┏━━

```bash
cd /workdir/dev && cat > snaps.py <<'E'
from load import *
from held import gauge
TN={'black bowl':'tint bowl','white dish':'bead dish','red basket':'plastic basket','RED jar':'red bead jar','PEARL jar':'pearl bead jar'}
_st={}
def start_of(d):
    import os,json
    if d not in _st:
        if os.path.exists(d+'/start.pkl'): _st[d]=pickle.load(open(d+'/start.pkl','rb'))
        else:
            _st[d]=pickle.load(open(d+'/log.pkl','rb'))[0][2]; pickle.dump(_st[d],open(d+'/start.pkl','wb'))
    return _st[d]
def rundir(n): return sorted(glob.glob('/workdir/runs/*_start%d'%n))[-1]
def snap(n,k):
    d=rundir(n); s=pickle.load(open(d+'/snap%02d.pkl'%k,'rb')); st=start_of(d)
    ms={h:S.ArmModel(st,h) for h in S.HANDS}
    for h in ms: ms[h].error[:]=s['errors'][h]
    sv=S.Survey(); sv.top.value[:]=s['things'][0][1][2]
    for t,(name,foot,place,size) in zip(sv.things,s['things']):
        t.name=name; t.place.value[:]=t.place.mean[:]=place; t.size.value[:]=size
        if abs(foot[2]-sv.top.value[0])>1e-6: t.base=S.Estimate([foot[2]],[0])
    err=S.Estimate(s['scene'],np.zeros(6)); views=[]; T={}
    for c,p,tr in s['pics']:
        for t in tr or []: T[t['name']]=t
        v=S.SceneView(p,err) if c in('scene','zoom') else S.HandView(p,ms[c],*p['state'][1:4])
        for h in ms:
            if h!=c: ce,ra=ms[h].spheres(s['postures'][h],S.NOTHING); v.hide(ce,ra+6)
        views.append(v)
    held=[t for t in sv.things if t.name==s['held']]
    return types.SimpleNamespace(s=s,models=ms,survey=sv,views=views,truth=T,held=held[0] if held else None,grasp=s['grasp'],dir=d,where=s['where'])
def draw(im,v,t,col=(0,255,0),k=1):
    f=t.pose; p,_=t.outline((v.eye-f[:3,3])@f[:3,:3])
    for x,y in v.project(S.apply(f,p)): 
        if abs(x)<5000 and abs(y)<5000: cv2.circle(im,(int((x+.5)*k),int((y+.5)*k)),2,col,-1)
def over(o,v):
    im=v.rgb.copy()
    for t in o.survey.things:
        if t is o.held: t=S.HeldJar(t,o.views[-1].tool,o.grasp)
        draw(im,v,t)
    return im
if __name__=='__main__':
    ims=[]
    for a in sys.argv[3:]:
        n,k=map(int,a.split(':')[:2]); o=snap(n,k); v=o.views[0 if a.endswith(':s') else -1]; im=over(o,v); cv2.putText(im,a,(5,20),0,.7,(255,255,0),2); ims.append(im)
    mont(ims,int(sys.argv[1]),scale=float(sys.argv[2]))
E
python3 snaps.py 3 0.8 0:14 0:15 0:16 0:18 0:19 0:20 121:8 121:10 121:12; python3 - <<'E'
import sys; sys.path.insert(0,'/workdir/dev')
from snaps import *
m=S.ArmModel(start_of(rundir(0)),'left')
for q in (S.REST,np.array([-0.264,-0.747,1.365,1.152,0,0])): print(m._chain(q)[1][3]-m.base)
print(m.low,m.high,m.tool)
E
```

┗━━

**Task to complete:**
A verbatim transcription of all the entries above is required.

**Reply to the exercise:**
```bash
cd /workdir/dev && cat > snaps.py <<'E'
from load import *
from held import gauge
TN={'black bowl':'tint bowl','white dish':'bead dish','red basket':'plastic basket','RED jar':'red bead jar','PEARL jar':'pearl bead jar'}
_st={}
def start_of(d):
    import os,json
    if d not in _st:
        if os.path.exists(d+'/start.pkl'): _st[d]=pickle.load(open(d+'/start.pkl','rb'))
        else:
            _st[d]=pickle.load(open(d+'/log.pkl','rb'))[0][2]; pickle.dump(_st[d],open(d+'/start.pkl','wb'))
    return _st[d]
def rundir(n): return sorted(glob.glob('/workdir/runs/*_start%d'%n))[-1]
def snap(n,k):
    d=rundir(n); s=pickle.load(open(d+'/snap%02d.pkl'%k,'rb')); st=start_of(d)
    ms={h:S.ArmModel(st,h) for h in S.HANDS}
    for h in ms: ms[h].error[:]=s['errors'][h]
    sv=S.Survey(); sv.top.value[:]=s['things'][0][1][2]
    for t,(name,foot,place,size) in zip(sv.things,s['things']):
        t.name=name; t.place.value[:]=t.place.mean[:]=place; t.size.value[:]=size
        if abs(foot[2]-sv.top.value[0])>1e-6: t.base=S.Estimate([foot[2]],[0])
    err=S.Estimate(s['scene'],np.zeros(6)); views=[]; T={}
    for c,p,tr in s['pics']:
        for t in tr or []: T[t['name']]=t
        v=S.SceneView(p,err) if c in('scene','zoom') else S.HandView(p,ms[c],*p['state'][1:4])
        for h in ms:
            if h!=c: ce,ra=ms[h].spheres(s['postures'][h],S.NOTHING); v.hide(ce,ra+6)
        views.append(v)
    held=[t for t in sv.things if t.name==s['held']]
    return types.SimpleNamespace(s=s,models=ms,survey=sv,views=views,truth=T,held=held[0] if held else None,grasp=s['grasp'],dir=d,where=s['where'])
def draw(im,v,t,col=(0,255,0),k=1):
    f=t.pose; p,_=t.outline((v.eye-f[:3,3])@f[:3,:3])
    for x,y in v.project(S.apply(f,p)): 
        if abs(x)<5000 and abs(y)<5000: cv2.circle(im,(int((x+.5)*k),int((y+.5)*k)),2,col,-1)
def over(o,v):
    im=v.rgb.copy()
    for t in o.survey.things:
        if t is o.held: t=S.HeldJar(t,o.views[-1].tool,o.grasp)
        draw(im,v,t)
    return im
if __name__=='__main__':
    ims=[]
    for a in sys.argv[3:]:
        n,k=map(int,a.split(':')[:2]); o=snap(n,k); v=o.views[0 if a.endswith(':s') else -1]; im=over(o,v); cv2.putText(im,a,(5,20),0,.7,(255,255,0),2); ims.append(im)
    mont(ims,int(sys.argv[1]),scale=float(sys.argv[2]))
E
python3 snaps.py 3 0.8 0:14 0:15 0:16 0:18 0:19 0:20 121:8 121:10 121:12; python3 - <<'E'
import sys; sys.path.insert(0,'/workdir/dev')
from snaps import *
m=S.ArmModel(start_of(rundir(0)),'left')
for q in (S.REST,np.array([-0.264,-0.747,1.365,1.152,0,0])): print(m._chain(q)[1][3]-m.base)
print(m.low,m.high,m.tool)
E
```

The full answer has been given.